When the film was made, the slightly out-of-focused images were intentional on the part of Haynes, and I think that, going back to the comments on nostalgia, it's intended to lure us into a false sense of dreaminess. The surreal is often at play in The Karen Carpenter Story, and treating Karen's life as a dreamy segue from her public persona as an angel of music is oddly appropriate, for a film that is simultaneously satirizing and condemning 

The only problem I have with the movie is the fact that Richard is fairly two-dimensional. The overall force of "the family" works well as an antagonist, because each member embodies a different type of control - Richard is an egomaniac, Karen's mother is smothering in the extreme, and Karen's father is simply dismissive of her interests. Karen's sickness works in tandem with these pressures. But separated from each other, they become exponentially weaker adversaries for her. The scene where Richard and Karen yell at each other doesn't work quite as well as other disagreement scenes because of the separations from the other antagonistic functions.
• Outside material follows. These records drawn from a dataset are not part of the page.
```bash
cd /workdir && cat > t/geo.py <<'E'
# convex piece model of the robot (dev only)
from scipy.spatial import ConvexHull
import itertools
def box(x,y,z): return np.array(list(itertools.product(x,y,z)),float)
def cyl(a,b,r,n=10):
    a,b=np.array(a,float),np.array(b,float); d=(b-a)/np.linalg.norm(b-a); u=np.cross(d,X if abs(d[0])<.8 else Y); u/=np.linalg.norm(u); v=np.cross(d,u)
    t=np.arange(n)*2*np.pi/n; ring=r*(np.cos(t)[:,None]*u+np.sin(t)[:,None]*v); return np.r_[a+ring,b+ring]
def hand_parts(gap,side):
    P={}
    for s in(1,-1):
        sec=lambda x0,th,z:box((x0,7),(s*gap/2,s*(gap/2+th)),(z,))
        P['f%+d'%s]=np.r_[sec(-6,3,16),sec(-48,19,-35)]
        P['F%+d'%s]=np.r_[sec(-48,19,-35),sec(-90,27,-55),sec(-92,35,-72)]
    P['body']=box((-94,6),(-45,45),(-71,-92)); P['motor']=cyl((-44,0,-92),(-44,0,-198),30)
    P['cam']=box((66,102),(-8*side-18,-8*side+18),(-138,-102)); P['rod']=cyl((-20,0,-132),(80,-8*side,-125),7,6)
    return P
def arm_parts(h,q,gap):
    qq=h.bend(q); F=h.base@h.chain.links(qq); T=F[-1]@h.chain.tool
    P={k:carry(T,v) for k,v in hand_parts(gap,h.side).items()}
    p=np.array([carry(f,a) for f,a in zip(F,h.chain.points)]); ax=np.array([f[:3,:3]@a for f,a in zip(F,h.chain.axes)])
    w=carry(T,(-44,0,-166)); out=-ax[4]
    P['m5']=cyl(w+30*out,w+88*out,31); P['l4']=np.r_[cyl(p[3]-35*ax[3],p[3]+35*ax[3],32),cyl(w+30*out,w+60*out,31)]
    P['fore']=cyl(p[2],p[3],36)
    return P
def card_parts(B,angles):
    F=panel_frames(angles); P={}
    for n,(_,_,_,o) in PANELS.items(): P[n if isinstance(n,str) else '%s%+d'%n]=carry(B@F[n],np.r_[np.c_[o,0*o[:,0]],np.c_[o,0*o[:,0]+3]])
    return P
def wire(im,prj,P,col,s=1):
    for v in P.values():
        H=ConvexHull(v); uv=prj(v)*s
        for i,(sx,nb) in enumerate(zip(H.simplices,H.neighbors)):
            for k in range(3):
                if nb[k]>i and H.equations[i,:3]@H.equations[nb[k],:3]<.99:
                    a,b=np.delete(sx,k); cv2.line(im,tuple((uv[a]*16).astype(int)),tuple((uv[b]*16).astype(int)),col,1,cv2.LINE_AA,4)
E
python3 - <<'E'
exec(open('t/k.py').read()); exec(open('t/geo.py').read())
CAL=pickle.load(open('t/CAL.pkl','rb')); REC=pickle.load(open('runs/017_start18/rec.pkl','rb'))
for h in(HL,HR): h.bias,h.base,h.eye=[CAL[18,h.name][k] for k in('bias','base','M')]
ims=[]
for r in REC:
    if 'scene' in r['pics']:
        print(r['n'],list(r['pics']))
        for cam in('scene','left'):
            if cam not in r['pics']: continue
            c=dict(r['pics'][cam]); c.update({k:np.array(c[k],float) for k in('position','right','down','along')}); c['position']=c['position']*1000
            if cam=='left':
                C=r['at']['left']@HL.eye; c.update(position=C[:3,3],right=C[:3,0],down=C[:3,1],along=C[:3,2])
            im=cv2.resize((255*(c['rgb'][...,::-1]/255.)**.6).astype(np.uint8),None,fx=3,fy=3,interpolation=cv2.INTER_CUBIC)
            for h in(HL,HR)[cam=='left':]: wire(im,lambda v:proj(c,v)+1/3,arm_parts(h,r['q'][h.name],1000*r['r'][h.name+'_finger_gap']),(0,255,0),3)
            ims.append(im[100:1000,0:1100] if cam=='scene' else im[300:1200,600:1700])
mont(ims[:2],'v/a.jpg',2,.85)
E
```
My parents raised me on the Carpenters' music, and I've actually been employed, through my school's work program, at the performing arts center that bears Karen's name on my college campus. I guess that makes her story more powerful to me, no matter how it's presented. Before the monitor in our lobby broke, I could sit in the lobby and watch Karen waste away before me, and wonder how such a beautiful, talented woman could ever think she wasn't good enough. This movie makes it a bit easier to understand.